Today is a rare day. I slept in til 5:15am, made coffee, took a bath and had a morning quiet time that rarely I get.

I’m in reset mode. Our next load picks up until 2pm this afternoon which Kevin will do on his shift. A reset is 34 consecutive hours off duty (no driving) so as long as I sit here and do nothing, by 3am tomorrow morning I will have 70 new hours on which to whittle away my driving and on-duty work.

Normally mornings begin at 3am. I’m getting pretty good at waking somewhere around this time. Bedtime is somewhere around 7-7:30pm. If our load has time on the schedule, we’ll stop and I’ll make or buy coffee. A quick pre-trip of the truck and trailer to make sure everything looks good and is in good working order, a bowl of cereal and I’m off down the road. For the next 12 hours the truck is my responsibility. Kevin crawls into the bunk in back and gets a much needed rest.

Today, while I’m off, the truck is still my responsibility.

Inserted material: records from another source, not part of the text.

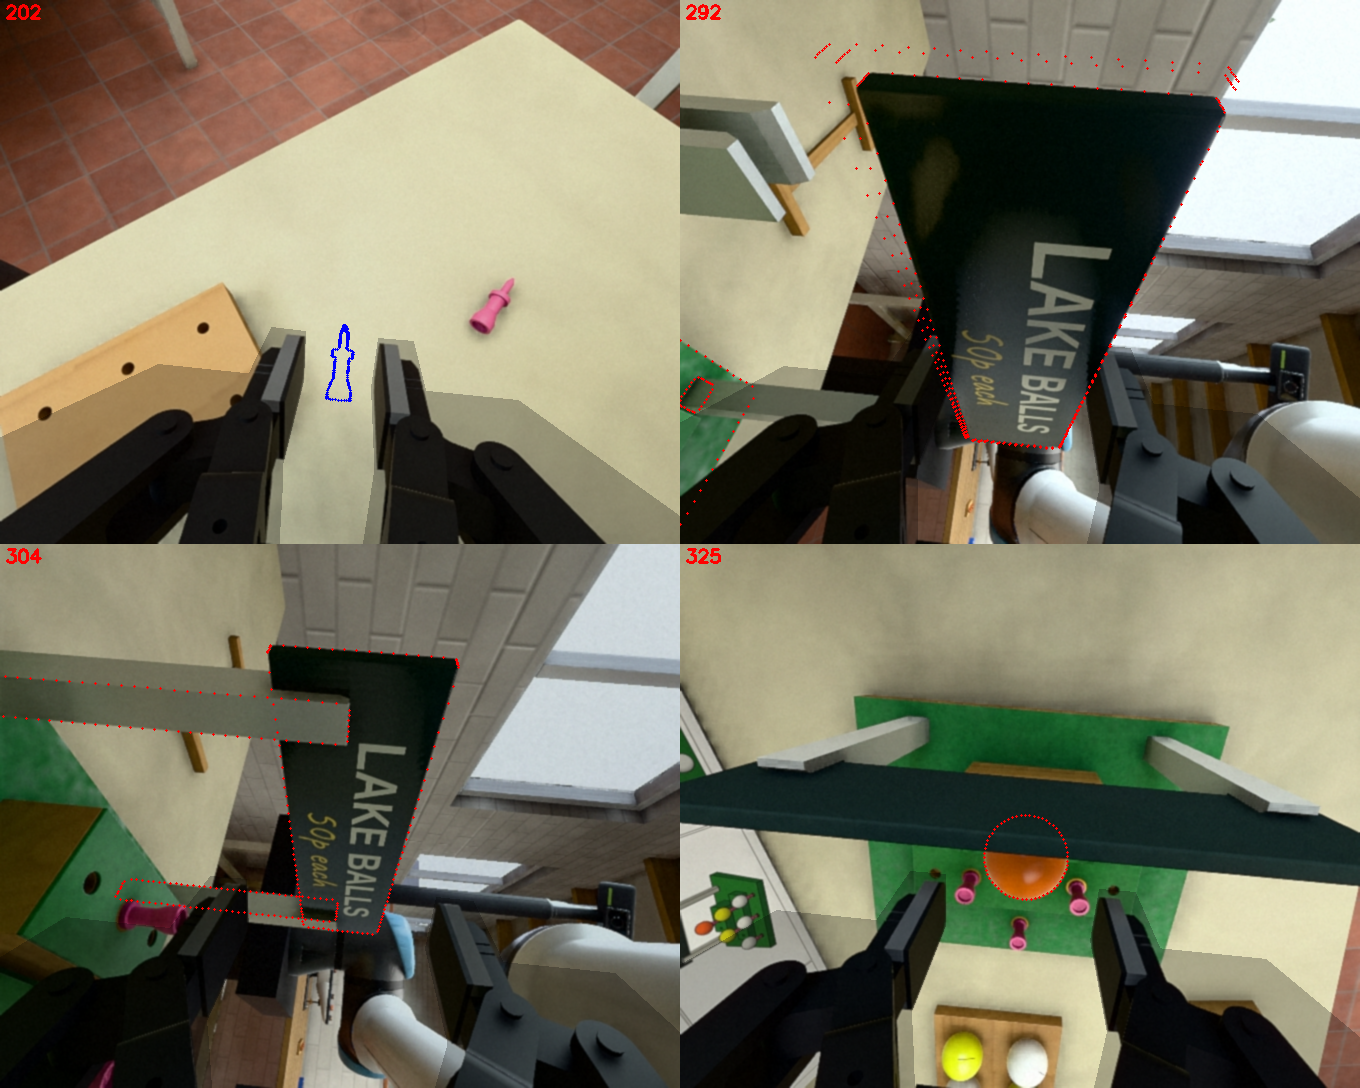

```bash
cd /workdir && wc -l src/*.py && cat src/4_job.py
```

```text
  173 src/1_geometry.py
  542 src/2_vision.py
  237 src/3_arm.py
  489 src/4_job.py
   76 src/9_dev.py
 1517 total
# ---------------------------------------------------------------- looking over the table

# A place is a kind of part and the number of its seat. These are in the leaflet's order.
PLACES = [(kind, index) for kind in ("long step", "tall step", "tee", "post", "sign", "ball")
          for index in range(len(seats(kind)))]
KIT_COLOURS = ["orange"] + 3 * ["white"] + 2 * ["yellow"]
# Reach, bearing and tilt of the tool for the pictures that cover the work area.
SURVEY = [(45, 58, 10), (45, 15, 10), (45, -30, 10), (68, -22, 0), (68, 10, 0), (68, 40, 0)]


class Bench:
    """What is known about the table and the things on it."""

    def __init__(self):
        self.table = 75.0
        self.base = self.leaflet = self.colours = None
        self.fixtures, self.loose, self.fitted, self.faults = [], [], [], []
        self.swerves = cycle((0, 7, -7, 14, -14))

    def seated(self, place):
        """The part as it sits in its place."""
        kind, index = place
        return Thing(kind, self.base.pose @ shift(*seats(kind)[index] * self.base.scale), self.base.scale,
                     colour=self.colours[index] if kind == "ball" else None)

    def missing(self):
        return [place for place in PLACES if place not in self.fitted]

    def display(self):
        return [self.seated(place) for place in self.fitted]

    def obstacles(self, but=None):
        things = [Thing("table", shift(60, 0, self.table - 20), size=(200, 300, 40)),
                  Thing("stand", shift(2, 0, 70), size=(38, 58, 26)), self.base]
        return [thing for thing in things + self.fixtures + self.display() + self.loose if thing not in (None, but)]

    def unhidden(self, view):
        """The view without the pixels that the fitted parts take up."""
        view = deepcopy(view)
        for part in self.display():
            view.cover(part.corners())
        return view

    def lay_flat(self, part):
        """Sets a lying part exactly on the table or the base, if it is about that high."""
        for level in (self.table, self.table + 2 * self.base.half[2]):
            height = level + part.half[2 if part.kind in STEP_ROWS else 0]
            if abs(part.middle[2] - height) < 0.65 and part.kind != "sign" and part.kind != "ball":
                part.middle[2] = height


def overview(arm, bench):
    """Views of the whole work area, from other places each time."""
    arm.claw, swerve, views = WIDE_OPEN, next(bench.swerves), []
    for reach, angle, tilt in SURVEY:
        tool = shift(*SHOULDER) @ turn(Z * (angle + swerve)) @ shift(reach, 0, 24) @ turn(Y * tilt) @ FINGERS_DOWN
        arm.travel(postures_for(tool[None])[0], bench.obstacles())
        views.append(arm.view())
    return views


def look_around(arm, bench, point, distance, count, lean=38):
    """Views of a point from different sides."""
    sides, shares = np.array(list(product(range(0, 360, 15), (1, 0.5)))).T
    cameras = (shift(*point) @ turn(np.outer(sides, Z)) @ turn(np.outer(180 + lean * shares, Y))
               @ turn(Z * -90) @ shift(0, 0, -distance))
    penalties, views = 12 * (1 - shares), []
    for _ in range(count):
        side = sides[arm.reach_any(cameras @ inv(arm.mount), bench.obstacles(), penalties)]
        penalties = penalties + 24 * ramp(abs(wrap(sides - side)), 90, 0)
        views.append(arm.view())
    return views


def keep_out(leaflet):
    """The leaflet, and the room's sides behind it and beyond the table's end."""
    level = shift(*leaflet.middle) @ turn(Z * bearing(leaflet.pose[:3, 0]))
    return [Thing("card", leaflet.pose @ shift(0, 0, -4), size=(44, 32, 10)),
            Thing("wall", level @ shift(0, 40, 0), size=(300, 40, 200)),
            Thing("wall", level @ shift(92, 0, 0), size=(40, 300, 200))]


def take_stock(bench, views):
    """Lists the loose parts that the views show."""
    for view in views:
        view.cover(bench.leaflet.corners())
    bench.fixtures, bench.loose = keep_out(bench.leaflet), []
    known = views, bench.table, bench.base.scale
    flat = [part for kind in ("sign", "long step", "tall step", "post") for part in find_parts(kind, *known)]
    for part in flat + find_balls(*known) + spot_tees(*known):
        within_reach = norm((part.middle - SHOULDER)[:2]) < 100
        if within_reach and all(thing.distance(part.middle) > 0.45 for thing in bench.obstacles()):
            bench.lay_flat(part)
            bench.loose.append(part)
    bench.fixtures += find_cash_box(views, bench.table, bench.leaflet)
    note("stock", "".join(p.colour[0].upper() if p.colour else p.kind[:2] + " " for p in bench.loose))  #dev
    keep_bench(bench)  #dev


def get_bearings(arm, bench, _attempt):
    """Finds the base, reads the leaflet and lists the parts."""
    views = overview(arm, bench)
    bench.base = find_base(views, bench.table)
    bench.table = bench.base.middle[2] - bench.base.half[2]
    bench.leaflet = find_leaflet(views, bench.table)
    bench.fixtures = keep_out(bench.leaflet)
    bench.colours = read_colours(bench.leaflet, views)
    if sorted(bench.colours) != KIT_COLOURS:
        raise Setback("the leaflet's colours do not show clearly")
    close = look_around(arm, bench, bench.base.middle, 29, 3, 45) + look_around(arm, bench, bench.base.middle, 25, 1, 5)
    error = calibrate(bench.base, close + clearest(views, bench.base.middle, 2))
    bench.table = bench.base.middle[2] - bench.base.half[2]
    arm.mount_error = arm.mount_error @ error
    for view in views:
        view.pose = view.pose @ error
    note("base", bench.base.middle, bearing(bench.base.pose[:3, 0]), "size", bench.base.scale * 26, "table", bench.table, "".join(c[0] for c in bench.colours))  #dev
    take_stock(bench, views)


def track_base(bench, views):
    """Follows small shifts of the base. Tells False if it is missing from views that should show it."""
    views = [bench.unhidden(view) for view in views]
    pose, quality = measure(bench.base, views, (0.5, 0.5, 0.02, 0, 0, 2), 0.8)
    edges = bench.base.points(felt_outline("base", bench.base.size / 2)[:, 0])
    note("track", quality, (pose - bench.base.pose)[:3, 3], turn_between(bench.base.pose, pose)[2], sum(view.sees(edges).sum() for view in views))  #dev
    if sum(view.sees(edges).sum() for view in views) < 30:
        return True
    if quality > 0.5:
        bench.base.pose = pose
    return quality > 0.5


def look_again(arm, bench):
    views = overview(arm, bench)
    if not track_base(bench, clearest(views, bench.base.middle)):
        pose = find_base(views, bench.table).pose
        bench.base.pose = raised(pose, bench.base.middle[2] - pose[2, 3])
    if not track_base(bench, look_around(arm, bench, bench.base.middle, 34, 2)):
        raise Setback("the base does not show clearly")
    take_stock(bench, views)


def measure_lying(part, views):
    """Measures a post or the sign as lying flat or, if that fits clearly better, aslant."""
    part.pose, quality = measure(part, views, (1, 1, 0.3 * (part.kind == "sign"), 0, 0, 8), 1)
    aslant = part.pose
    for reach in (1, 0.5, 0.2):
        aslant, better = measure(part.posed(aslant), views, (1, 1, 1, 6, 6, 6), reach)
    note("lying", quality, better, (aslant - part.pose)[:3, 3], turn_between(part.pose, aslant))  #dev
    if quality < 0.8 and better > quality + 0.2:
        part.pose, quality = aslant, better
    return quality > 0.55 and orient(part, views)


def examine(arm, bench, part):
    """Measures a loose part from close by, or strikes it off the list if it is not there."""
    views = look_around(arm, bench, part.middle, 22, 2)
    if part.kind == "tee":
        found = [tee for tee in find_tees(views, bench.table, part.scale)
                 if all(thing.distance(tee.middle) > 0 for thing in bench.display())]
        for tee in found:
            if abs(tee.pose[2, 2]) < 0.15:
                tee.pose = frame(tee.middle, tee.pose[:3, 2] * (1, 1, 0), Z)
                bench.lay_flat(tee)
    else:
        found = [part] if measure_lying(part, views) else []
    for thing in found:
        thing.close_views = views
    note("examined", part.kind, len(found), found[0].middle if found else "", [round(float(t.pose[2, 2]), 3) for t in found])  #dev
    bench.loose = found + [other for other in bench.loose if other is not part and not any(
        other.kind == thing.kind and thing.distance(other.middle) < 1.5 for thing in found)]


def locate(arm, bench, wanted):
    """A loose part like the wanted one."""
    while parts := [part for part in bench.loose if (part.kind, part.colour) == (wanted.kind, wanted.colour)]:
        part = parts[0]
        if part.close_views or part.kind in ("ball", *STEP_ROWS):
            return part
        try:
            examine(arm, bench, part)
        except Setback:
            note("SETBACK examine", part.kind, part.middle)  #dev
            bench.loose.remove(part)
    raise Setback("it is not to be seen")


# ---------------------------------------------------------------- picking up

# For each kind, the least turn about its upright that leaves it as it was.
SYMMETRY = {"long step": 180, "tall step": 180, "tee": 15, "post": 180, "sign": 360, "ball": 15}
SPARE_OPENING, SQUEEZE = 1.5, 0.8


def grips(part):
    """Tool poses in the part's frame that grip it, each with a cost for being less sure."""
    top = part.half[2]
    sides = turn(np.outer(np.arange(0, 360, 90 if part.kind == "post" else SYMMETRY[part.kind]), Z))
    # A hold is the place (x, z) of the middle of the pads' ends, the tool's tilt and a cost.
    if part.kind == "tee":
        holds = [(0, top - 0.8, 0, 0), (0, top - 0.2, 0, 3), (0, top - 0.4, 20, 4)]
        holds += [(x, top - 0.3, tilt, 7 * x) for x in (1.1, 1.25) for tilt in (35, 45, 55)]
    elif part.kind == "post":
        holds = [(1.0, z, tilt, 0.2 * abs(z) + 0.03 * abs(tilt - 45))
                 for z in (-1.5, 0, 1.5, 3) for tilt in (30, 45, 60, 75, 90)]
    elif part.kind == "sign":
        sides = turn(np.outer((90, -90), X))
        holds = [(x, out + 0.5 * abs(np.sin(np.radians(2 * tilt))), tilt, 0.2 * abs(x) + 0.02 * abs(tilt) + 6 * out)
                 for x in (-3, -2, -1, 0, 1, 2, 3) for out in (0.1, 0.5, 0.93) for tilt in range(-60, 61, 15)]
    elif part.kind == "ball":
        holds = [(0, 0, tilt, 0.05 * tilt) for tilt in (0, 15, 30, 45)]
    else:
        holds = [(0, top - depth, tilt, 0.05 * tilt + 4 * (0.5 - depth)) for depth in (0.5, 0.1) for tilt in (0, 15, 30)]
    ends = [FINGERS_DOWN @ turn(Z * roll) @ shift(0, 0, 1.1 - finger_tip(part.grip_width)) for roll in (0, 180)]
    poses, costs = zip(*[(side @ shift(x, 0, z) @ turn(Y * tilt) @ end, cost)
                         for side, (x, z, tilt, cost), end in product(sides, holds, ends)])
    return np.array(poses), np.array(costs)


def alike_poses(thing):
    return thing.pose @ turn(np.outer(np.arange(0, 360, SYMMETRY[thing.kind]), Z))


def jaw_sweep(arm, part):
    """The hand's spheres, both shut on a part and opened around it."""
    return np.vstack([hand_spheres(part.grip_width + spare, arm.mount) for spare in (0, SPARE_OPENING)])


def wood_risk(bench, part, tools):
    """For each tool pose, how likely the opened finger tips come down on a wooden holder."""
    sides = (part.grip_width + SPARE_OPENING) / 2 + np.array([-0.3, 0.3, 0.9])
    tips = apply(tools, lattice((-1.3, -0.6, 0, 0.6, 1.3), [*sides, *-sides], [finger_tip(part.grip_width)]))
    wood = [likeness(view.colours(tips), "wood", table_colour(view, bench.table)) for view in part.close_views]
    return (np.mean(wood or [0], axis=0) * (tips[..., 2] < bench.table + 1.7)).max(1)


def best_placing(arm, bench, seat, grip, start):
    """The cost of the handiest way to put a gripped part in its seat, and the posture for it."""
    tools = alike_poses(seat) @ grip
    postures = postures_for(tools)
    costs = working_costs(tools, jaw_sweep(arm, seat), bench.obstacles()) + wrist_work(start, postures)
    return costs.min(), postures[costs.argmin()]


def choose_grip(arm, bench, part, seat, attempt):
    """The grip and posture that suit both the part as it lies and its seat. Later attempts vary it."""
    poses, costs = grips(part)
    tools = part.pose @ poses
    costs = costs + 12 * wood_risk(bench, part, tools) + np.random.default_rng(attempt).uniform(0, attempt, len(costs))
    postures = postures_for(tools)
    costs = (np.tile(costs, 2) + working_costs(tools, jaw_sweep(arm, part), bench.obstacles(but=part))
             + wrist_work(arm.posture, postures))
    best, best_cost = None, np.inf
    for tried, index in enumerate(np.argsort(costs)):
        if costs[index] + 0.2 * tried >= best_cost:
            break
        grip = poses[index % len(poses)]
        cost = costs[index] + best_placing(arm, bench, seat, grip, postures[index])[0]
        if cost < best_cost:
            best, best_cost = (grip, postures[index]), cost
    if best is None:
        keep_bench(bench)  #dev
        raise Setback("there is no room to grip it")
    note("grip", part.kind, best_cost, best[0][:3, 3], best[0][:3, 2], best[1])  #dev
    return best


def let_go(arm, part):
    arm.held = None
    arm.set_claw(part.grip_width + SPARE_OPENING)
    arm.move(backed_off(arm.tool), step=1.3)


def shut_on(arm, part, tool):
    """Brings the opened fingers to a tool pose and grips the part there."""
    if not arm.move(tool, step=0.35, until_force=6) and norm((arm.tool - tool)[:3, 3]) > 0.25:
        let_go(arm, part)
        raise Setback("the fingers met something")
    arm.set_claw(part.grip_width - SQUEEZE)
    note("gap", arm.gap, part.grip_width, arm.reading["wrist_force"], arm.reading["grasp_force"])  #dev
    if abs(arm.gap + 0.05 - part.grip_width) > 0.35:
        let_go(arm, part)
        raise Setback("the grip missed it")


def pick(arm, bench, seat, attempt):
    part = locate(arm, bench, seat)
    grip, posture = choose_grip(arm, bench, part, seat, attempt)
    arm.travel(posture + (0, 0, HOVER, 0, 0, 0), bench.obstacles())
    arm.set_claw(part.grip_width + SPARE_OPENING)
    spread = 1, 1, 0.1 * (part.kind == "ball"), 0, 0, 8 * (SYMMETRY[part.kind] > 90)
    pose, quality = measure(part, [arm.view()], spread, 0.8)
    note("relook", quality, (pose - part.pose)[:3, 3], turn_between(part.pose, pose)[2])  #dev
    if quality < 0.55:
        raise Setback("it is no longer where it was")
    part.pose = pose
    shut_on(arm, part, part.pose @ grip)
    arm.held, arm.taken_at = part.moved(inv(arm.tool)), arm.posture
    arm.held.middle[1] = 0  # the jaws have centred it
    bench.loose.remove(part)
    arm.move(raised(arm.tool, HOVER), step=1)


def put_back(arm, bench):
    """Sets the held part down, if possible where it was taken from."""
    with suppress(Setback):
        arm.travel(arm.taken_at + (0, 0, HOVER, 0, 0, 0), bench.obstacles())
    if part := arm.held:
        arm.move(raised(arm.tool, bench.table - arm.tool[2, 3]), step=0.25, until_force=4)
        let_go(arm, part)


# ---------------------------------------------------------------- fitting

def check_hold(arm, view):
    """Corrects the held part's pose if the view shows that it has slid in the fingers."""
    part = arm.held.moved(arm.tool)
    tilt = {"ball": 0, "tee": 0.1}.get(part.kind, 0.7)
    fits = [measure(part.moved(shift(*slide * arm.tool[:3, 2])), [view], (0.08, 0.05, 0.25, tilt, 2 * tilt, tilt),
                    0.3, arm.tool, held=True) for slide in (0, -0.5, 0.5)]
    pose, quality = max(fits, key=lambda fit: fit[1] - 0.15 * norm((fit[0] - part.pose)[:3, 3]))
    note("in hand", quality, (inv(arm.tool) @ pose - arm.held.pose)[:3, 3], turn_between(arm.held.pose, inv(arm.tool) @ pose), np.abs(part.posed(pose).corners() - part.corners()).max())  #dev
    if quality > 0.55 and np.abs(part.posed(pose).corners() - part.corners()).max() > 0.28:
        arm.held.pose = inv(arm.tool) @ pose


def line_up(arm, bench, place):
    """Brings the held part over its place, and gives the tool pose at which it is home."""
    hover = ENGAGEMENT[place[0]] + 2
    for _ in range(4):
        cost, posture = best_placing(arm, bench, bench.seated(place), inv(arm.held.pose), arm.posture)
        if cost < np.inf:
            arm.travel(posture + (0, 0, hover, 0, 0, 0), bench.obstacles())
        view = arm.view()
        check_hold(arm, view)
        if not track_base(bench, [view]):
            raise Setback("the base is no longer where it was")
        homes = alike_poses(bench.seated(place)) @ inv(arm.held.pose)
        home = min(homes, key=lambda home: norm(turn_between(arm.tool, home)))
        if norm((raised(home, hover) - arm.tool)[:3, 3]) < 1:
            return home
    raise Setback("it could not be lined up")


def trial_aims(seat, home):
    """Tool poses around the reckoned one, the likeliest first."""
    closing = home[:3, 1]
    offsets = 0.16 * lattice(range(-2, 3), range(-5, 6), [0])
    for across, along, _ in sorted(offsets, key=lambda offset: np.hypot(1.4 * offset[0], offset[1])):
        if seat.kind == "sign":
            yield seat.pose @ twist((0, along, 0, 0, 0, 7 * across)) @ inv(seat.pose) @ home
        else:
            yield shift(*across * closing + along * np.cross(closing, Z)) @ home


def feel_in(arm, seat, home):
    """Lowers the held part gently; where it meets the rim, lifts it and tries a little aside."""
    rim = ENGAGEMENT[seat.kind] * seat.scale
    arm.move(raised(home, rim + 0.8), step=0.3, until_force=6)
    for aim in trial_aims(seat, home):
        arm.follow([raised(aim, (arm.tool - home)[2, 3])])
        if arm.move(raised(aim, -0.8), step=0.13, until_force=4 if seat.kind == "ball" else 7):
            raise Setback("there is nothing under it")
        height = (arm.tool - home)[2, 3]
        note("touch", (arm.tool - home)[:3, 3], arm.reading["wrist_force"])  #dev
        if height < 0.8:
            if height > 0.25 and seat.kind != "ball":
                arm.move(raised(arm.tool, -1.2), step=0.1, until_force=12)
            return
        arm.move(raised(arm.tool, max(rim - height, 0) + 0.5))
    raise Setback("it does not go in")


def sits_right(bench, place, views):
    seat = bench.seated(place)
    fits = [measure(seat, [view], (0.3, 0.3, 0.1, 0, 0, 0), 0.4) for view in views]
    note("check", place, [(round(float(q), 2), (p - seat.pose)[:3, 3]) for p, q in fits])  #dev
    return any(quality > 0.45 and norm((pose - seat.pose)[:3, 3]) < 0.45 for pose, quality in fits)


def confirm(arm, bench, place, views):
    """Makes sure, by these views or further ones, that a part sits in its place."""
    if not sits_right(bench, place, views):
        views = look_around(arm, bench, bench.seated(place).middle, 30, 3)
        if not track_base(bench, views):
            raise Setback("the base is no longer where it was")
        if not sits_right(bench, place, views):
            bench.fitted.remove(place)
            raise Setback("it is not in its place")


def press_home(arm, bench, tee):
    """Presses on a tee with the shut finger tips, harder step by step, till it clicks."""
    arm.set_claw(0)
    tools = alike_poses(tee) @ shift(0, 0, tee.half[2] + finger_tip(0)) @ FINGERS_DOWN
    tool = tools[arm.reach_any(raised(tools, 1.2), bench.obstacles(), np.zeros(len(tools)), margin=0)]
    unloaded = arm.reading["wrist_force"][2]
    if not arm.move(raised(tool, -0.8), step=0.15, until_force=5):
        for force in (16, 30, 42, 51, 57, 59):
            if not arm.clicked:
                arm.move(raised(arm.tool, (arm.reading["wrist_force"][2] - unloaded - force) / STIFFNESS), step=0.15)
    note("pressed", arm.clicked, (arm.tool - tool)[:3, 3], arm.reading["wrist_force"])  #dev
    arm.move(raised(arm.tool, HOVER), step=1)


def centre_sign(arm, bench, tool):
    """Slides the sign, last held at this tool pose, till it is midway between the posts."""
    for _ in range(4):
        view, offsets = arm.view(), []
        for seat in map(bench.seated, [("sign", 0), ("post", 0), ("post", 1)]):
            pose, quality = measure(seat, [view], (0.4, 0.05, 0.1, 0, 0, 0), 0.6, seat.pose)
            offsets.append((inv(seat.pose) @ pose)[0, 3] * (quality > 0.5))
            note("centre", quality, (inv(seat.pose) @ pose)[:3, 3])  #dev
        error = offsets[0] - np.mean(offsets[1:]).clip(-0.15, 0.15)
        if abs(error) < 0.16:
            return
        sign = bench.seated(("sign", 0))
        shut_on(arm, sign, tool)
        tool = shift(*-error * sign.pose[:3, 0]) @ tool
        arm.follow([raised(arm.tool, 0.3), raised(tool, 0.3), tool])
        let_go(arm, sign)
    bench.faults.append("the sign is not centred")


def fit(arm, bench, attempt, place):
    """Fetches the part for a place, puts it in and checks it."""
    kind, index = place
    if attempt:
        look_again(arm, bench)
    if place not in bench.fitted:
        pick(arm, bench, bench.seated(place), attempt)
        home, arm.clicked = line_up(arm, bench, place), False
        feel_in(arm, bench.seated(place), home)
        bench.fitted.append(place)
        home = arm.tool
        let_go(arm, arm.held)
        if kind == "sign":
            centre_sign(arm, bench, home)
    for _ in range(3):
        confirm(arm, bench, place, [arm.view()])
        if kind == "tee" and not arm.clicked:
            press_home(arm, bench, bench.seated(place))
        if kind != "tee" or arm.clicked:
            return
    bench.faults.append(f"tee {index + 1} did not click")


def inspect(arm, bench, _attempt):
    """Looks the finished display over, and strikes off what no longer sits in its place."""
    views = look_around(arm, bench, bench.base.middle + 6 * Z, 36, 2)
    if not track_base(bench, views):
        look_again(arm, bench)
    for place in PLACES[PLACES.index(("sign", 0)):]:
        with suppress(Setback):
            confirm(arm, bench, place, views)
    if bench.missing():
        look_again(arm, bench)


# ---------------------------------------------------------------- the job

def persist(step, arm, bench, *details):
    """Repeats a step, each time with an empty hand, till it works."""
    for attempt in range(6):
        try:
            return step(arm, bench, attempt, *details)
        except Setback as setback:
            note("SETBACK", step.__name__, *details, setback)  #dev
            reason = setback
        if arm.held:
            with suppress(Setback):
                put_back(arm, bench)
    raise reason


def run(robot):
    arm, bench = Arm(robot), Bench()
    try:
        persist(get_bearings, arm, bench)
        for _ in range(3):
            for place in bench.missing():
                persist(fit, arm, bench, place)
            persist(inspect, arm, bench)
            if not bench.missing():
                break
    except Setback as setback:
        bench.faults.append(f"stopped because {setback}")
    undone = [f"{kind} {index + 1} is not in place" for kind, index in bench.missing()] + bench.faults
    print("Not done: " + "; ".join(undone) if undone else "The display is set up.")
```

I’ll become the active driver in our electronic logbook system and “stand watch” over the truck. That basically means doing absolutely nothing except taking care of the dog, since the truck isn’t going anywhere! Sometimes I’ll run errands like laundry or groceries but I can do this in off-duty driving mode.

We recently changed over to electronic logbooks, a mandate handed to trucking companies by the federal government, but they aren’t as irritating as I thought they might be. We actually track our “real” time at a duty status, rather than the 15 minute increments of the paper logs. So fueling takes 4 minutes off our time rather then 15 minutes. We used to always try to fuel and do a pre-trip (these could be lump together) at the beginning of a shift change rather then in the middle of a shift but now it doesn’t matter. Fueling takes up so little time we can usually achieve it in 3-6 minutes.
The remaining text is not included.